僕はそんなにあちこち旅行するタチではないのだけど、旅に出るたびに楽しいなと思うタイミングがある。

それは「その街のルールに慣れようとする」ときだ。

どこの街でも、軽く混乱しながら宿に辿り着き、じゃあ街の中心に行くにはどの路面電車を乗り継いでどこで降りればいいのかとか、さっと食べる食料はどこで買えるのかとか、その水道の水は飲んでいいのかとか、そういう現実的なことを認識していくのが好きだ。

正直、観光名所がどうとかは僕はどうでもいい。その街で、仮に一瞬だとしても「暮らした事実」を作りに旅行に行っている感じがする。

ところで、先日引っ越しをした。

嵐のように家を買い、そして家を売り、現在は新居で生活を立て直している真っ最中だ。別に生活が頓挫したわけではないので、「作り直している」というのが正確かもしれない。

移り住んだ街自体はもう長い間馴染みのある街だったが、住むとなると全然違う一面が現れてびっくりする。それでも、そんな「街のルール」に順応していくのは楽しい。

街だけではない。今回マンションから戸建てに移り住んで、家からの洗礼もそれなりに受けてきた。引越しに際して大量のゴミを出したはずが、何故か引越し後のリビングにもゴミ袋の山があっという間に築かれたり、延べ床面積が1.5倍になったにもかかわらず、所在なさげに部屋の片隅に置かれている物が点在していたり。小さい家に収まっていたものが大きい家に収まらないのは一体どういうことなんだろう。考え始めた瞬間、目がシパシパしてくる。

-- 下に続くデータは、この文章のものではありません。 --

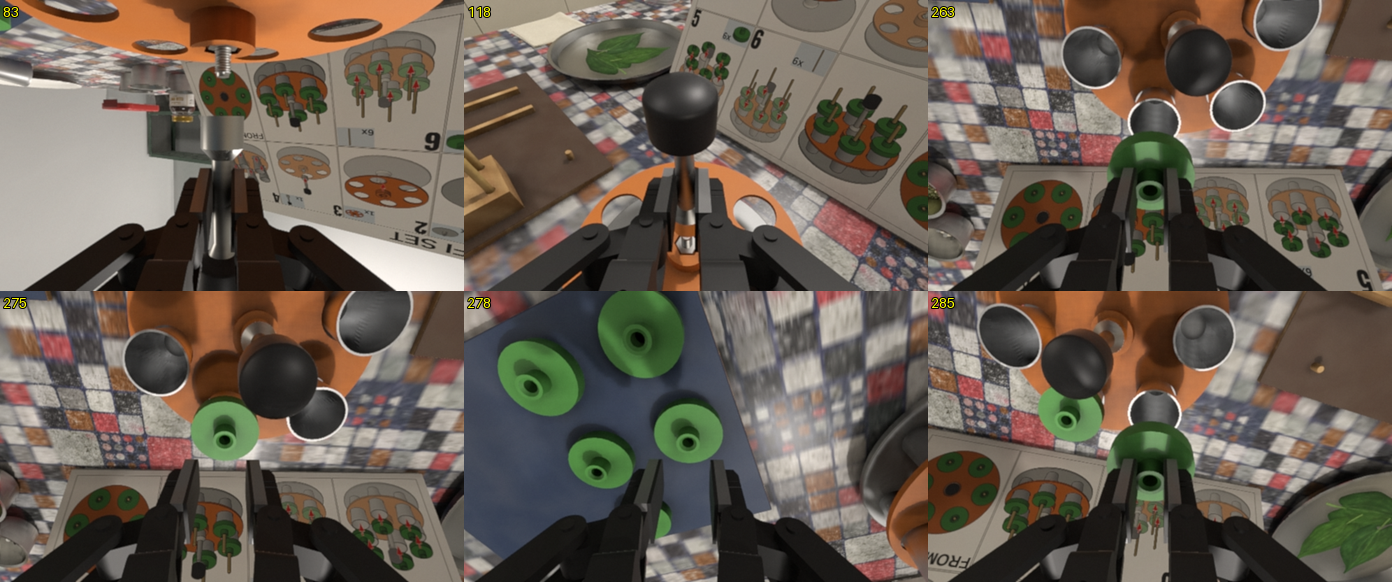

それでも、物とゴミに溢れたLDKの片隅のダイニングテーブルで妻とささやかに酌み交わす祝杯は、我らながらなかなかエモいかも、と思った。おつまみは、カルディで買ってきた生ハムと、前の家で食べきれずに荷物に紛れてやってきたカラムーチョ。それをスーパー(いくつかあるうちの、ちょっとお高めのところ)で買ったシードルで。めちゃくちゃな組み合わせだが、悪くなかった。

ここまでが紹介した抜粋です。